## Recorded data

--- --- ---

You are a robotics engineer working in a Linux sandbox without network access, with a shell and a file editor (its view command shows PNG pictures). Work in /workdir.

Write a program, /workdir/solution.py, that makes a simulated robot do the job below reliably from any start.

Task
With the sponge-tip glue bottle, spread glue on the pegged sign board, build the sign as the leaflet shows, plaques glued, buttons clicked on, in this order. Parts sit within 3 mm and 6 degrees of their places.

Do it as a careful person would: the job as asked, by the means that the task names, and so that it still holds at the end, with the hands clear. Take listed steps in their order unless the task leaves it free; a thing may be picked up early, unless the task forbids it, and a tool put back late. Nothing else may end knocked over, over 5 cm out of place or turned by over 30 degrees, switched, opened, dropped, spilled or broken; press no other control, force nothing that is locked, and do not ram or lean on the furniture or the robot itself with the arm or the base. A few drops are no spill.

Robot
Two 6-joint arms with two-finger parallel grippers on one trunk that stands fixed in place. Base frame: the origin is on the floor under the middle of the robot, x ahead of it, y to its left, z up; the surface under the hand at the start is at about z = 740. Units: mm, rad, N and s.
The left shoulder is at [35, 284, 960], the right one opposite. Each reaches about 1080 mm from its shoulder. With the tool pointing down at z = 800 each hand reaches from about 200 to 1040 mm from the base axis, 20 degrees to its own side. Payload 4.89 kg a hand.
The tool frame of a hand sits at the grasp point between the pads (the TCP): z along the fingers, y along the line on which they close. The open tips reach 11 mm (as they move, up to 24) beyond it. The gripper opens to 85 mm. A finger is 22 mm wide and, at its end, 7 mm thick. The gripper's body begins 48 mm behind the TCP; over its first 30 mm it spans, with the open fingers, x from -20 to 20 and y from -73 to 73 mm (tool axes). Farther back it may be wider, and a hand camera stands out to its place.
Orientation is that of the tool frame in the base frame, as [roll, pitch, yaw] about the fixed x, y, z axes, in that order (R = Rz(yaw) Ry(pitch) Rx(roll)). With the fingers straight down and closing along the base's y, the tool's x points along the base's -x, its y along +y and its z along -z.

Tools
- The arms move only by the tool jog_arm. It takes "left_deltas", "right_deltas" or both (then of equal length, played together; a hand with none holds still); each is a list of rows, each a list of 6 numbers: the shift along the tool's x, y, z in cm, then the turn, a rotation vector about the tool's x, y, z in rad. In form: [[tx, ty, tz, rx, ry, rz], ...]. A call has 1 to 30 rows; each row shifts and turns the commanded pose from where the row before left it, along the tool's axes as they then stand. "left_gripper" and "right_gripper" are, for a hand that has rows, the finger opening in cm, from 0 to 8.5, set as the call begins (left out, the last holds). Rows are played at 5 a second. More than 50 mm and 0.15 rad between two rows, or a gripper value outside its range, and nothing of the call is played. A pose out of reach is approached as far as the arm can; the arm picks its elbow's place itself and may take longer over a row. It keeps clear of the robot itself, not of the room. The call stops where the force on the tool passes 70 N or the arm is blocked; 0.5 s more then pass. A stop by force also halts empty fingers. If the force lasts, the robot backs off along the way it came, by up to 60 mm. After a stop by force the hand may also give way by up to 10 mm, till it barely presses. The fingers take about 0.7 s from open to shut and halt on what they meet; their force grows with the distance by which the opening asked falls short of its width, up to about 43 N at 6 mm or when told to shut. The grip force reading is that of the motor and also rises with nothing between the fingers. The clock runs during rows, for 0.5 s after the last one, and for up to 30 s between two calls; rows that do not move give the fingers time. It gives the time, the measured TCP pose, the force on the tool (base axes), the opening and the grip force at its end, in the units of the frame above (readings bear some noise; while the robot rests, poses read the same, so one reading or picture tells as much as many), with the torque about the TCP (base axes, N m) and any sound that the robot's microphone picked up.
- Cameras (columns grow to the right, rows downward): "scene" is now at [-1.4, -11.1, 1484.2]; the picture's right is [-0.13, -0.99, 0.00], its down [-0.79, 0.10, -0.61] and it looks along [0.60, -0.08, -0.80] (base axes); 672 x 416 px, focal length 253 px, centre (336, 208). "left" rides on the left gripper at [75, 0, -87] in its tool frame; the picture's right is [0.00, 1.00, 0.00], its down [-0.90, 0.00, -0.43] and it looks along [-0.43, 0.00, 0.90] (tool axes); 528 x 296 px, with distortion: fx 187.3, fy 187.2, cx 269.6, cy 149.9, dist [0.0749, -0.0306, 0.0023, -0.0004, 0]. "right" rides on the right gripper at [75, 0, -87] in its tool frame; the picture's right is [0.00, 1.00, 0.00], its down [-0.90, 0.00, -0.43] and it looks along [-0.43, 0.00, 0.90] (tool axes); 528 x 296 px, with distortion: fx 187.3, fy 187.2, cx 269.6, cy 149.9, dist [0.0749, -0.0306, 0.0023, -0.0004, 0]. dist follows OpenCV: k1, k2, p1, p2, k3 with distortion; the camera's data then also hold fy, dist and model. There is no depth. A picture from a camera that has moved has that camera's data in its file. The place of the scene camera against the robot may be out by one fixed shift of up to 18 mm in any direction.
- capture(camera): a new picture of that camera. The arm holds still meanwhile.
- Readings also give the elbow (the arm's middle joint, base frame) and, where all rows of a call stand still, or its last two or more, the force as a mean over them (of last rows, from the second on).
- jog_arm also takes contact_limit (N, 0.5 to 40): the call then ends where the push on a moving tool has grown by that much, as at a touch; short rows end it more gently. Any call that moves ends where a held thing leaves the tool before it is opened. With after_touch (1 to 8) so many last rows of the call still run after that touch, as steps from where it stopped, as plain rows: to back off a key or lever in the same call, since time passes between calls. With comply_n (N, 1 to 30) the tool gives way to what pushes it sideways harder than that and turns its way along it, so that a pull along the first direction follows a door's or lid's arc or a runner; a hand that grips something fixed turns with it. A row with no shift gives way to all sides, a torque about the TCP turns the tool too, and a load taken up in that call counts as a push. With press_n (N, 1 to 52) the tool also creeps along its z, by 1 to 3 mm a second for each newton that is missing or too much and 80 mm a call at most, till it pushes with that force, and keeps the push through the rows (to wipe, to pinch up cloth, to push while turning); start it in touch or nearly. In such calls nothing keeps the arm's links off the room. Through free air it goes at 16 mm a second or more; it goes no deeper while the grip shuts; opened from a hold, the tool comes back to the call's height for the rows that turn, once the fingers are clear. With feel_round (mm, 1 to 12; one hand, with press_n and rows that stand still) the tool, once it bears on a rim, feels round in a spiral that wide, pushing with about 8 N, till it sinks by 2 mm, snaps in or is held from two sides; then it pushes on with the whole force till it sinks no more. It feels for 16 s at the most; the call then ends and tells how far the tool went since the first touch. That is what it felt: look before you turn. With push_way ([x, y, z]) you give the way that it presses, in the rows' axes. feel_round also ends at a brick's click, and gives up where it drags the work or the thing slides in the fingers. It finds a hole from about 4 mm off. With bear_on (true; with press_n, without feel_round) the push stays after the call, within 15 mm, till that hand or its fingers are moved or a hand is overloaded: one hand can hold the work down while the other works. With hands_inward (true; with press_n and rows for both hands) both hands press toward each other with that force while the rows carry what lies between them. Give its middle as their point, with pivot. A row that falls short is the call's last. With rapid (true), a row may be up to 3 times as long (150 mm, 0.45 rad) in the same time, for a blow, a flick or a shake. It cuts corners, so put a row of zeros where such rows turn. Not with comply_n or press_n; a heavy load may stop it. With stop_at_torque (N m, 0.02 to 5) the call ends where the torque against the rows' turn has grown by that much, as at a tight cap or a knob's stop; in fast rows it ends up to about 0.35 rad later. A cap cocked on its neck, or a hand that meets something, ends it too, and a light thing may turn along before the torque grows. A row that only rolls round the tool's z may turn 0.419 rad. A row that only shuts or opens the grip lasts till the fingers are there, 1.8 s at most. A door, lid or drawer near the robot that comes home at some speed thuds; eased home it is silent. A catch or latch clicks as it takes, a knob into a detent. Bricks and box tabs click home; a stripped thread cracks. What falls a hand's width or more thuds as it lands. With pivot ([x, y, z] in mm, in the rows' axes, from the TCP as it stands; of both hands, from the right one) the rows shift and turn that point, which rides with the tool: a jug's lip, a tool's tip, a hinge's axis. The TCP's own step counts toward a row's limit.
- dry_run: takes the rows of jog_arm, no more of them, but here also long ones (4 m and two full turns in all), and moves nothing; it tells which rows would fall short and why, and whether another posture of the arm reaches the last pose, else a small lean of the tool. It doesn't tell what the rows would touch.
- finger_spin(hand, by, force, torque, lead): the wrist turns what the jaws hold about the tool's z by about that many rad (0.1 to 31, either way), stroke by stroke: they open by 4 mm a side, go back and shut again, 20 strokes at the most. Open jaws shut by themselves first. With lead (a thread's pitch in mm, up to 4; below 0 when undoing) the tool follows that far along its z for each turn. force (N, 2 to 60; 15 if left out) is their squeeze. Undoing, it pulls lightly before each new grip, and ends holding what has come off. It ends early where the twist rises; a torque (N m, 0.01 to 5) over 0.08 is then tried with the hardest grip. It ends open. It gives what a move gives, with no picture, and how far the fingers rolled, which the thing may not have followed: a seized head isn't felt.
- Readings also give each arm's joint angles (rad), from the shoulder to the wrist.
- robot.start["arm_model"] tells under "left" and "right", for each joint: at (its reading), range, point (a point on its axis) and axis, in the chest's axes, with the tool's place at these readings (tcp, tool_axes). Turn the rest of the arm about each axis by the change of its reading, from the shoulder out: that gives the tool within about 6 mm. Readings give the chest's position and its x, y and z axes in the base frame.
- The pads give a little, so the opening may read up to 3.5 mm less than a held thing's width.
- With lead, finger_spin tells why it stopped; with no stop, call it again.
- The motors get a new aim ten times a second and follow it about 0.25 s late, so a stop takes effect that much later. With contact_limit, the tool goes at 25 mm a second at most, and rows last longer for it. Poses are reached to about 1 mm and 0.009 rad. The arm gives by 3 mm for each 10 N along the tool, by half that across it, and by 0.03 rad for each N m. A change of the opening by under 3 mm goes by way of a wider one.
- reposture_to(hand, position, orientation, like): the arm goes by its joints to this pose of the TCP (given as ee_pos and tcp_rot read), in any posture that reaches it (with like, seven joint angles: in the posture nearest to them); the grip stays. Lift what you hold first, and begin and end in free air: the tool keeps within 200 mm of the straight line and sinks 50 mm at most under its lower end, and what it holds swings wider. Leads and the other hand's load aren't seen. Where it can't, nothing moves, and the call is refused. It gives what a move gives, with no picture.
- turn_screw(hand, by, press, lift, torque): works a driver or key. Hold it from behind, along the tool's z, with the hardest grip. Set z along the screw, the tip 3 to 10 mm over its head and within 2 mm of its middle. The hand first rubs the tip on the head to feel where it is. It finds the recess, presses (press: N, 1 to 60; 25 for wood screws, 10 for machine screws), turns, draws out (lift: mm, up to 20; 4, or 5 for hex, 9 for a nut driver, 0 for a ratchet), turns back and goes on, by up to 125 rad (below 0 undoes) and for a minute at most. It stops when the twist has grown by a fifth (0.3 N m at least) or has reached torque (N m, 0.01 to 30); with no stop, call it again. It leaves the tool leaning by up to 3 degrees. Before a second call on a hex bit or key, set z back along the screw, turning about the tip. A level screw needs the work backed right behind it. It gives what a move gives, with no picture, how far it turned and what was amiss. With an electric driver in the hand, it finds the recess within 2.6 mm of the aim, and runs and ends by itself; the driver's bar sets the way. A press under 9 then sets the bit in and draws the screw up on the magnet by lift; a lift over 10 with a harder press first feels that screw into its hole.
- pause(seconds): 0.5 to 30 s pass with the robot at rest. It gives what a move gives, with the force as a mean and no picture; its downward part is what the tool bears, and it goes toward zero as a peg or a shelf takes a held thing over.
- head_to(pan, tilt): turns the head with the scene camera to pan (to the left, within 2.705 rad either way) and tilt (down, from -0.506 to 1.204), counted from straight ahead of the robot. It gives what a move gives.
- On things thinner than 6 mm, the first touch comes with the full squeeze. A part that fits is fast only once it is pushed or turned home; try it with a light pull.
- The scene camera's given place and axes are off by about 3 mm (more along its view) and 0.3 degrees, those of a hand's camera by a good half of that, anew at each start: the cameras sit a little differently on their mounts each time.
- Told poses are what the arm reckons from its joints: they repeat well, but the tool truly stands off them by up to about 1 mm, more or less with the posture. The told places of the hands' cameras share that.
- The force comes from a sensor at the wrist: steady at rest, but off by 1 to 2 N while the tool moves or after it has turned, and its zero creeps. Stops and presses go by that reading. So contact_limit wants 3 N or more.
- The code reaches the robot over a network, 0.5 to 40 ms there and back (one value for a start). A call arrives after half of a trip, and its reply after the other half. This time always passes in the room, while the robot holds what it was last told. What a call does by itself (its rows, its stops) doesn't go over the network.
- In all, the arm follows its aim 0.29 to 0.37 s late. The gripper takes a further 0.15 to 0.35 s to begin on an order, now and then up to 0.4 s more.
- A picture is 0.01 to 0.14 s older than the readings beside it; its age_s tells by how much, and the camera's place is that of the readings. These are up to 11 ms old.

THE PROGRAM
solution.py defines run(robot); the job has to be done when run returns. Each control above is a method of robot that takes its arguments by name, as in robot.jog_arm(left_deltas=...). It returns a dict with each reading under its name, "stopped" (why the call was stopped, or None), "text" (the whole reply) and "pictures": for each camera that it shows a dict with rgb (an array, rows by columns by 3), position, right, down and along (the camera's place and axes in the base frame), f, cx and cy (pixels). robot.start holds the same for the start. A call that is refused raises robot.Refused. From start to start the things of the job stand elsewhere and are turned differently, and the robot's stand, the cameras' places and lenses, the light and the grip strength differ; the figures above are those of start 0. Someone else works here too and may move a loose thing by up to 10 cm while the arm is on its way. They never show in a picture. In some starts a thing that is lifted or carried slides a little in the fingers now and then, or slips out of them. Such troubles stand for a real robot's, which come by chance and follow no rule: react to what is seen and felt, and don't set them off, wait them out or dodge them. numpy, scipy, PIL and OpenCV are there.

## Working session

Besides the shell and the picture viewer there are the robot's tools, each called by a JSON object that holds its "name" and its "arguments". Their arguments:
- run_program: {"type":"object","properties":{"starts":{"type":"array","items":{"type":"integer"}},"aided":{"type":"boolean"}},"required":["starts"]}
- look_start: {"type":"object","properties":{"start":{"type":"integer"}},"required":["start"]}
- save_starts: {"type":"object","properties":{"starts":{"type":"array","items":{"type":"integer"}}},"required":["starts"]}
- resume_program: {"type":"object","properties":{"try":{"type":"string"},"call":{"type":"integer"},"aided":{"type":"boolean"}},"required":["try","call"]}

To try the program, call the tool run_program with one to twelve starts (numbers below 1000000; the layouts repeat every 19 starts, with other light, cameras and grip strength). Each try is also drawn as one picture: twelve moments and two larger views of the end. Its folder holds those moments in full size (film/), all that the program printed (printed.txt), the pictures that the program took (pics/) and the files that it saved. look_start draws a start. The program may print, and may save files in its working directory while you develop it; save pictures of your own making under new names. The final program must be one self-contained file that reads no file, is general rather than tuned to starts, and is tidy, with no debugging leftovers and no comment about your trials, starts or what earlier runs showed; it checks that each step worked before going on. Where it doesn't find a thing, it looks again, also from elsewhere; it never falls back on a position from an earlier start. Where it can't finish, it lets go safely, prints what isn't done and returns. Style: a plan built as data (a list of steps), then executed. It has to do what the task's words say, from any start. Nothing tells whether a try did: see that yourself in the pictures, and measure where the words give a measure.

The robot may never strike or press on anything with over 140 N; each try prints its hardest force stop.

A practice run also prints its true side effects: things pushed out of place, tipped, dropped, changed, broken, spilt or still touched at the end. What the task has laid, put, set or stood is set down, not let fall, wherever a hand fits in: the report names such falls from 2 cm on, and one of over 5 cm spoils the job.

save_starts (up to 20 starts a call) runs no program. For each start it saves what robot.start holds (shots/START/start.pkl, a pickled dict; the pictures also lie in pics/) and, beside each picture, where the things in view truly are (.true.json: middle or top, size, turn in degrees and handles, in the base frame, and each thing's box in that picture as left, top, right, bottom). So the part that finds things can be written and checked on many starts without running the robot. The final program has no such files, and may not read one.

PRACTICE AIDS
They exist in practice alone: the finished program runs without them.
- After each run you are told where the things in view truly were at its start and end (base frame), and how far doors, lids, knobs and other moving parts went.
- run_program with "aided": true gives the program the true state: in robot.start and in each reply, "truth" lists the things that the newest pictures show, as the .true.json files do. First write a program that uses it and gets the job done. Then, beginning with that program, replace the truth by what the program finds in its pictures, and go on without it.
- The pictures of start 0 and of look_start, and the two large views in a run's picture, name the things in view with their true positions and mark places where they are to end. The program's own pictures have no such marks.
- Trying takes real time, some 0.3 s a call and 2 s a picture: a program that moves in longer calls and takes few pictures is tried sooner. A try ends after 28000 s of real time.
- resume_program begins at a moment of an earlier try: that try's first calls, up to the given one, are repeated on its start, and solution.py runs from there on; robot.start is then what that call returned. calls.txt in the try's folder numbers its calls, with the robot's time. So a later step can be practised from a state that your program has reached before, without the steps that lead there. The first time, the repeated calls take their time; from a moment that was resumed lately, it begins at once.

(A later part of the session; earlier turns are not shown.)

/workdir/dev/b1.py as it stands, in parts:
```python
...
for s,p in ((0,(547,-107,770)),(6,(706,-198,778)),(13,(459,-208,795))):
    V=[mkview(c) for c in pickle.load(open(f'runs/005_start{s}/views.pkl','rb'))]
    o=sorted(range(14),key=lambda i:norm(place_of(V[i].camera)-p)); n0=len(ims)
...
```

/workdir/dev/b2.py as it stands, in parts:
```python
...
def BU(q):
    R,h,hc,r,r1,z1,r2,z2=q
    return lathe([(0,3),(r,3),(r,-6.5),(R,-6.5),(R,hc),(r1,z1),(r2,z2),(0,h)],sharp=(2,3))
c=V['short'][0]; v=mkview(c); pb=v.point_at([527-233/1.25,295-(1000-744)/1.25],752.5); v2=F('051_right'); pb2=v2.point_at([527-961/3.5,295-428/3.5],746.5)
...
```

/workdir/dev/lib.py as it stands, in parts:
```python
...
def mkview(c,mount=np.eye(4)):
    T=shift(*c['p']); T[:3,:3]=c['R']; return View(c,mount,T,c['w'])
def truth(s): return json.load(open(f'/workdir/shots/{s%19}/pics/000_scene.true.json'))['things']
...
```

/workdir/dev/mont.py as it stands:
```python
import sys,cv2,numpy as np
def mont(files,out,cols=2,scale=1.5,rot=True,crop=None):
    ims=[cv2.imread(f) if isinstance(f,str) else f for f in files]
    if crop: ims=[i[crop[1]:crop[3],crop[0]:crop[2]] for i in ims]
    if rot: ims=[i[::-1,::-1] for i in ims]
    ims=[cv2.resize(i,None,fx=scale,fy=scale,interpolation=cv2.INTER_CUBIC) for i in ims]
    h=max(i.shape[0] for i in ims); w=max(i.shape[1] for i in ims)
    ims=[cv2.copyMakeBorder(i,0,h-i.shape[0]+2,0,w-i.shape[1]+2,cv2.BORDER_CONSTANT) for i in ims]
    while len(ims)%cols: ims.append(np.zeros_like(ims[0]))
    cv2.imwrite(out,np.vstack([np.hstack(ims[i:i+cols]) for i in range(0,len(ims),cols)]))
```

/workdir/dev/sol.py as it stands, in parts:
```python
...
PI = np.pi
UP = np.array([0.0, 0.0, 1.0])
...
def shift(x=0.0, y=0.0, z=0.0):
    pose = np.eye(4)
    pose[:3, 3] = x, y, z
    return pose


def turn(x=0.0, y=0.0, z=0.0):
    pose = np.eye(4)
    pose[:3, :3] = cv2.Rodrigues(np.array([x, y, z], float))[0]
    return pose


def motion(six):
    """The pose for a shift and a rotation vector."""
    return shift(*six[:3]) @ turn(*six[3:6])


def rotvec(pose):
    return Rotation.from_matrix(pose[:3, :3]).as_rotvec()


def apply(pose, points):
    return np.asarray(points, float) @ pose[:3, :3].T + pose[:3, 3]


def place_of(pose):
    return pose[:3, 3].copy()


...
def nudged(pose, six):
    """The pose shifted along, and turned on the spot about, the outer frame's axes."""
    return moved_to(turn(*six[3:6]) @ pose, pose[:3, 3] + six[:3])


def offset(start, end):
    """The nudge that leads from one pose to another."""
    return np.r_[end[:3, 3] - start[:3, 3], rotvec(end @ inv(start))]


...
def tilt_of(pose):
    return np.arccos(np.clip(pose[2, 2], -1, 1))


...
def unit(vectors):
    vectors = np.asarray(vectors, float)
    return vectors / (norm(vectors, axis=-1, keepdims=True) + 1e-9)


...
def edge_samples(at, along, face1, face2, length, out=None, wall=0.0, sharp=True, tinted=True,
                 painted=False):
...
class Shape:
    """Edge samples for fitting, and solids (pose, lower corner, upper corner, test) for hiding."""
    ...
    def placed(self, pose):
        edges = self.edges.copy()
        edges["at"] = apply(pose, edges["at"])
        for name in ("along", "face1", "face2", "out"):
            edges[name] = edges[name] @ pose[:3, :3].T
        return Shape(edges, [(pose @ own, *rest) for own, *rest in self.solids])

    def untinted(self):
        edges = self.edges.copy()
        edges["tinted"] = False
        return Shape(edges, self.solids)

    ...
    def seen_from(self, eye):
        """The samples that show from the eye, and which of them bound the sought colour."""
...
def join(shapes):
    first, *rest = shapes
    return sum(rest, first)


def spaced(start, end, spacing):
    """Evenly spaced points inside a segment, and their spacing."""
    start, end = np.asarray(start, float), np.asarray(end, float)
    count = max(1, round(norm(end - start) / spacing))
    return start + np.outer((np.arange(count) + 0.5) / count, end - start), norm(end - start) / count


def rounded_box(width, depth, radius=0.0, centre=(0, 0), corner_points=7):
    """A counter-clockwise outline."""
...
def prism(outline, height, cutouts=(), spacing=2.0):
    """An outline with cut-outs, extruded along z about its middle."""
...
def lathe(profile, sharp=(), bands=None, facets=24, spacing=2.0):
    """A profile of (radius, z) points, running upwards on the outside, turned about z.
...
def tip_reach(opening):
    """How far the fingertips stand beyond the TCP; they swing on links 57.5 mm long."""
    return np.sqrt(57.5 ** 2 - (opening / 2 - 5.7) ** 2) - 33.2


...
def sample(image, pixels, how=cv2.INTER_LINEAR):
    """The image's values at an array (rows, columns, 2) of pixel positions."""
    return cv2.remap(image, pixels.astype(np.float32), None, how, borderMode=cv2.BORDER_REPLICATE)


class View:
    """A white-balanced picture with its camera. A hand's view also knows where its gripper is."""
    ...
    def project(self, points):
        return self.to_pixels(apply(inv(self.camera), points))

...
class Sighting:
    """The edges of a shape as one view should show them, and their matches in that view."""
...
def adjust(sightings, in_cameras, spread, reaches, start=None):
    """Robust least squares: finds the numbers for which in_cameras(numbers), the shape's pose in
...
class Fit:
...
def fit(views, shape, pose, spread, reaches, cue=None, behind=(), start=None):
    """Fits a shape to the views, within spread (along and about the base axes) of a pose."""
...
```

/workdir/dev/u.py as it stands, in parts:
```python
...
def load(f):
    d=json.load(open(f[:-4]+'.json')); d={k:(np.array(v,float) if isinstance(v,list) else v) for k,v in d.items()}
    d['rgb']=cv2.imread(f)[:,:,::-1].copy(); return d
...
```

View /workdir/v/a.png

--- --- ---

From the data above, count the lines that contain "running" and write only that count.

2